Windows 8: welcome back Microsoft

Windows-8-Start-screen--462x346

Windows 8: welcome back Microsoft

Steven Sinofsky bring that beautiful, bald head over here so I can give it a kiss. I’ve just watched Microsoft’s Windows 8 reveal and I’m happier than all 15 of Arnold Schwarzenegger’s lawyers.

Last week I was whinging about how Ubuntu bored me. After promising bold reinvention, Canonical did the OS equivalent of rearranging its sock drawer. Well, that’s not what I wanted. I wanted Canonical to tip the drawer out; maybe throw some boxer shorts in there – hell, go mad, put the Spiderman Y fronts on hangers. Something, anything, that would make the OS market a little more interesting.

Well blow me down if Microsoft hasn’t done just that. Windows 8 in inheriting the Windows Phone 7 Metro UI, making it suitable for even the stubbiest of stubby fingers. (Incidentally, how on Earth has Microsoft R&D never got touch right in the past? Surely, if you’ve got the monstrous paws of sausage-fingered Steve Ballmer to work with, perfecting a touch interface everybody can use is a doddle).

Dave Stevenson on why Stuart Turton’s wrong: Windows 8 can’t work on desktops, laptops and tablets

There are other bits and bobs, of course, but in a funny sort of way I’m not interested in the feature list. What delights me is that a company of Microsoft’s size is beginning to do things that make me tingly in my tech nether regions. A company we long thought to have walked off the edge of the map is back and riding a bloody, big dragon it found in the mist. There’s ideas, innovation, a willingness to experiment. Most of all there’s a suggestion that Microsoft has a plan beyond wrapping its fat arms around that big pile of cash, and falling into an irrelevant, dreamless slumber.

Microsoft has a plan beyond wrapping its fat arms around that big pile of cash, and falling into an irrelevant, dreamless slumber

Of course, we’ve no idea if Windows 8 will actually be any good. But, it will though, won’t it? Apple’s too much of a threat these days for it to be awful, and Steven Sinofsky – who has begun dressing in jeans and black shirts, just saying – seems to have had a galvanising effect over at Redmond.

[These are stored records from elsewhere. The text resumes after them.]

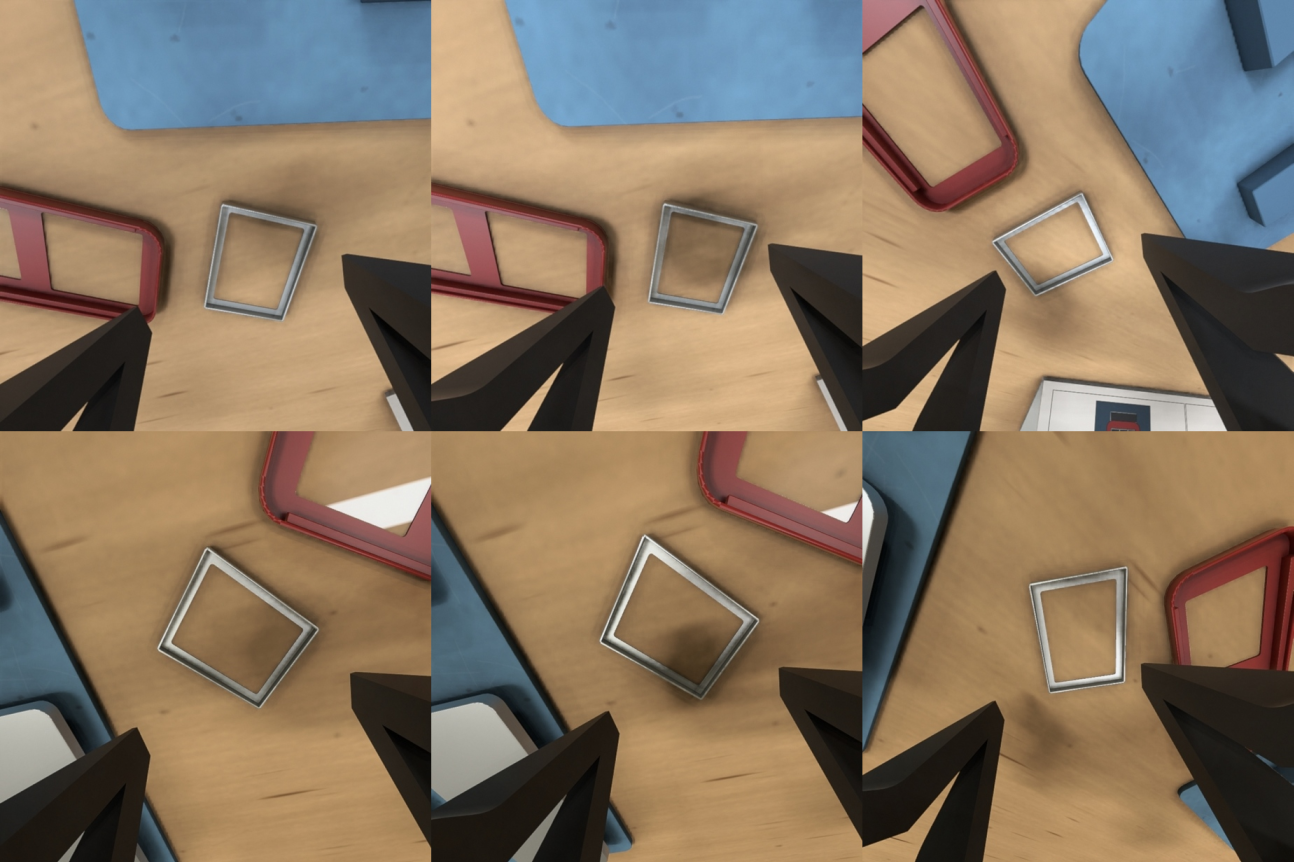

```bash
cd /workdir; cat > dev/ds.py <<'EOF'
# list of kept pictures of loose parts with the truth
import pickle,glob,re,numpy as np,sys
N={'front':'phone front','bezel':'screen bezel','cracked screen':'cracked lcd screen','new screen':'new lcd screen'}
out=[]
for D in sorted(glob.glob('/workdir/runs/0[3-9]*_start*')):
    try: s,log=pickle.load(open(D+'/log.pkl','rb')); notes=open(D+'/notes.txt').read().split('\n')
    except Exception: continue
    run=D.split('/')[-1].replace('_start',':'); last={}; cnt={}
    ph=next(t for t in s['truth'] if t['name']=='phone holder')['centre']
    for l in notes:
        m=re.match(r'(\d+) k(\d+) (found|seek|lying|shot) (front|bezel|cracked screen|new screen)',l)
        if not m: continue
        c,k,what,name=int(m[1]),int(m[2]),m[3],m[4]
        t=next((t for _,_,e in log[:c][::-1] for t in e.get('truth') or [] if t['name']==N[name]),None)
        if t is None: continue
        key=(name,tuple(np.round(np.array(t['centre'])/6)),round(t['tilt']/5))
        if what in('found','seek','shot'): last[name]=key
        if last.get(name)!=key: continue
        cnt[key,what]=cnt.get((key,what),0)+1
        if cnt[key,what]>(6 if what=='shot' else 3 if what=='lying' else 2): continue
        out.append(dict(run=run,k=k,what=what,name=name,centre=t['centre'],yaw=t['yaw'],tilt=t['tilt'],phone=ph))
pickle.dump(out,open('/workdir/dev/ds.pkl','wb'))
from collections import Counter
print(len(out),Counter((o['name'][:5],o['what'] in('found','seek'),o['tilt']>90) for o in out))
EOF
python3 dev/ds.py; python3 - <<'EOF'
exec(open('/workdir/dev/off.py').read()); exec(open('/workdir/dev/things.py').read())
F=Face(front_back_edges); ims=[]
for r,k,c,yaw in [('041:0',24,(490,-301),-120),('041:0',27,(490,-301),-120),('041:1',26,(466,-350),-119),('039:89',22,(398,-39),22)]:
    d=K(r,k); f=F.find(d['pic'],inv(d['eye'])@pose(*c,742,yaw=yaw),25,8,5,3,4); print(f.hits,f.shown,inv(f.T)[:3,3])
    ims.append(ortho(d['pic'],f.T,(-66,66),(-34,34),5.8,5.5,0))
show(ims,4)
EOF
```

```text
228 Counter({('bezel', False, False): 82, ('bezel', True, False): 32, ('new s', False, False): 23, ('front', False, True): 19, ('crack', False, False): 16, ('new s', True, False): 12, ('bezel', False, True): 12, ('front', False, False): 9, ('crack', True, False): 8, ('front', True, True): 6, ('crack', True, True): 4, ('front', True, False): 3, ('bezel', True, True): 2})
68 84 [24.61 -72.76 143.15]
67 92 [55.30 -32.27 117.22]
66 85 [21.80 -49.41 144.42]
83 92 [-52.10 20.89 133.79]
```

There’s also the fact that if you’re going to blow $8.5 billion on a company worth precisely 27p, as Microsoft’s just done with Skype, there’s no way it won’t find its way into your biggest product. My bet is that Microsoft’s laying the groundwork for people who own Windows Phone devices to effortlessly talk to people on Windows PCs and tablets, á la FaceTime – a name that’s single handily prevented me from ever using that feature simply because having FaceTime with my mum sounds so wrong.

Alongside this, you’ve got to believe that Microsoft’s app store thingy is finally about to hit the big time. After all, if you’re encouraging people to develop apps for your platform it helps if you’ve got something with the girth of Windows to flog them across. Still, I’m not saying Windows 8 will work. Microsoft’s taking risks. Microsoft. Beige, bland, boring, speccy Microsoft. It’s like finding out my dad spends his weekends skydiving into fields filled with swords and supermodels.

I’m also saying that from where I stand, Microsoft’s currently more interesting than Canonical, and that’s a very bizarre thought indeed. Perhaps, if Mark Shuttleworth was bald … it seems to be working for Microsoft and Apple.